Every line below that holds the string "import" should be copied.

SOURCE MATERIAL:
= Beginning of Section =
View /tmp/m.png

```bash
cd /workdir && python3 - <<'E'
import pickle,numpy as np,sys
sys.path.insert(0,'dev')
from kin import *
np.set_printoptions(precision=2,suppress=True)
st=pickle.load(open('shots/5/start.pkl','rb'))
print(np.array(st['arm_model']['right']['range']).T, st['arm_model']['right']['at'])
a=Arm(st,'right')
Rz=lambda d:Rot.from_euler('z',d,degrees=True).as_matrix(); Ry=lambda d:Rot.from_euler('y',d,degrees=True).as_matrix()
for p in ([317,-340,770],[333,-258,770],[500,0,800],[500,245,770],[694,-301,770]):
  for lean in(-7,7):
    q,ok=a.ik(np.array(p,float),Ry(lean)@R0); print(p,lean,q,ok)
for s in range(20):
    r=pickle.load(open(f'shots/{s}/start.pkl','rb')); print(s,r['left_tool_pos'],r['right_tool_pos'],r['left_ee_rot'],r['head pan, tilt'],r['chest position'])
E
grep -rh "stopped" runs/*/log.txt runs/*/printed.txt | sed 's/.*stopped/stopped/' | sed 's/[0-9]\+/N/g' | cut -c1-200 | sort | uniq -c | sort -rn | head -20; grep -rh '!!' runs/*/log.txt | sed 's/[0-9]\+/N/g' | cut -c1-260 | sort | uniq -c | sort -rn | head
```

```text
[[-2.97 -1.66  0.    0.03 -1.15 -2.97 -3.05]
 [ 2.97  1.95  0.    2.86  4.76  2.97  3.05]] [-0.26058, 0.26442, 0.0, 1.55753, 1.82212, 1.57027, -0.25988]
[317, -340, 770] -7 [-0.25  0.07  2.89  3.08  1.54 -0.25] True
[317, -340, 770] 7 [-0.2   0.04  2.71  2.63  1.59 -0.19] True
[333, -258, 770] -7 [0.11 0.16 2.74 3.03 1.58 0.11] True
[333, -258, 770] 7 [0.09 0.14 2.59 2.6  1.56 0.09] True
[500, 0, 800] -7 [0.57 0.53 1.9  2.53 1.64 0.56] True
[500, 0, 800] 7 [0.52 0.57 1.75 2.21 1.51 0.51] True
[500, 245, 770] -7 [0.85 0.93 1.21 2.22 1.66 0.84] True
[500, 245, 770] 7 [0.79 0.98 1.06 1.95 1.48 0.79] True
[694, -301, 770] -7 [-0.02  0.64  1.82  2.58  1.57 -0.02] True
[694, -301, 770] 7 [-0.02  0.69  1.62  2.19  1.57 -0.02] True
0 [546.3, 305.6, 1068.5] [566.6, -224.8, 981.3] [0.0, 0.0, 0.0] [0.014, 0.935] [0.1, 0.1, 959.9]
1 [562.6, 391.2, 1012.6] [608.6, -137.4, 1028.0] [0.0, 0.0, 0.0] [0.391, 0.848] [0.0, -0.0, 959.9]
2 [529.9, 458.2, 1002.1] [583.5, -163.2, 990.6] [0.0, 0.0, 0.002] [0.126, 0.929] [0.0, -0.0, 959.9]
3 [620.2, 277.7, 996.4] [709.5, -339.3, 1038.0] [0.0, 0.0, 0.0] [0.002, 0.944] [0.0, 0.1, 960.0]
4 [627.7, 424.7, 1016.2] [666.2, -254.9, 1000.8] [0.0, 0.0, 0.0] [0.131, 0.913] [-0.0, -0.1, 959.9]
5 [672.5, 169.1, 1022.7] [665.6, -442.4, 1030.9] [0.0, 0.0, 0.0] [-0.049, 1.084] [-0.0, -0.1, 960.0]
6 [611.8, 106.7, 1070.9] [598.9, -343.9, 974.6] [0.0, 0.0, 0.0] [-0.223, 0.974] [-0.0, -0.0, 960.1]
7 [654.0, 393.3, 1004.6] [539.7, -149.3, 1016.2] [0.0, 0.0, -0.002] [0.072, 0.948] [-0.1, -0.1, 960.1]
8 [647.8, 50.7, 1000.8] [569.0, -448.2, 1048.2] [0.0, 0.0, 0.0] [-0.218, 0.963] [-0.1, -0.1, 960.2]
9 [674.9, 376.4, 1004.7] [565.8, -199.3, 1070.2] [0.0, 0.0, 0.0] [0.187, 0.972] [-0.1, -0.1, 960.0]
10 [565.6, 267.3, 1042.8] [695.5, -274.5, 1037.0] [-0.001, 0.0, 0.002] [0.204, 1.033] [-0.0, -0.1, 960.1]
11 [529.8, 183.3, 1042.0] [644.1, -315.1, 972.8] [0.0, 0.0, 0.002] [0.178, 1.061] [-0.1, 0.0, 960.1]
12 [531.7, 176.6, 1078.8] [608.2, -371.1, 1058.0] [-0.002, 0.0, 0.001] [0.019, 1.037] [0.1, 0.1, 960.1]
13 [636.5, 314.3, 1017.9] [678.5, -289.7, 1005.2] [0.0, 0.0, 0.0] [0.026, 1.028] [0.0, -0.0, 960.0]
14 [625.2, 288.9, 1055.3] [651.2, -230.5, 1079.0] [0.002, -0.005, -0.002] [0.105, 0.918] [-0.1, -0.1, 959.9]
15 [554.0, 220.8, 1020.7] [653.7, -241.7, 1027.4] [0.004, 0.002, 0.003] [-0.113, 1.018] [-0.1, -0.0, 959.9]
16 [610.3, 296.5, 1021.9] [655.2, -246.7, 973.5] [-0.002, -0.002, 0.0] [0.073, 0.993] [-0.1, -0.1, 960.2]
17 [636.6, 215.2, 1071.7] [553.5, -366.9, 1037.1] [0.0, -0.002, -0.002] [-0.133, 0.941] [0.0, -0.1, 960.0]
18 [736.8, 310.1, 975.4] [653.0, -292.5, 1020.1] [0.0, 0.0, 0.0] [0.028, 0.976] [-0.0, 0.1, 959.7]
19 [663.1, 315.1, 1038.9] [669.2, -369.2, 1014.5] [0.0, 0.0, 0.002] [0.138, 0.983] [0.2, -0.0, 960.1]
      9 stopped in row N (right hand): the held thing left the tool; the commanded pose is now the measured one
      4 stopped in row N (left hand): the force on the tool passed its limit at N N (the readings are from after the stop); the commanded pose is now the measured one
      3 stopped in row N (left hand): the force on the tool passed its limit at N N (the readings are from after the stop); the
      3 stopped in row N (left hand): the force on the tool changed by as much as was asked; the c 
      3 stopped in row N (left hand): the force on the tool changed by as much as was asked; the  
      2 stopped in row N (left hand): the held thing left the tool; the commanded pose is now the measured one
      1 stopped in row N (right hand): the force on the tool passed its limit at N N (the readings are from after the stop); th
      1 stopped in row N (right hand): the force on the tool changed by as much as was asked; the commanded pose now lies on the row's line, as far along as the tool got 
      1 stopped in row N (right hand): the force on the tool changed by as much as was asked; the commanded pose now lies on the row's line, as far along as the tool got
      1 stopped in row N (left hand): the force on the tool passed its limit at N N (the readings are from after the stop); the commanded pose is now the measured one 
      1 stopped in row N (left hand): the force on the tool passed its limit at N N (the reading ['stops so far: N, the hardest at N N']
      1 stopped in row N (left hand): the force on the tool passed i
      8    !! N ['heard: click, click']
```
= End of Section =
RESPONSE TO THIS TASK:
import pickle,numpy as np,sys
from kin import *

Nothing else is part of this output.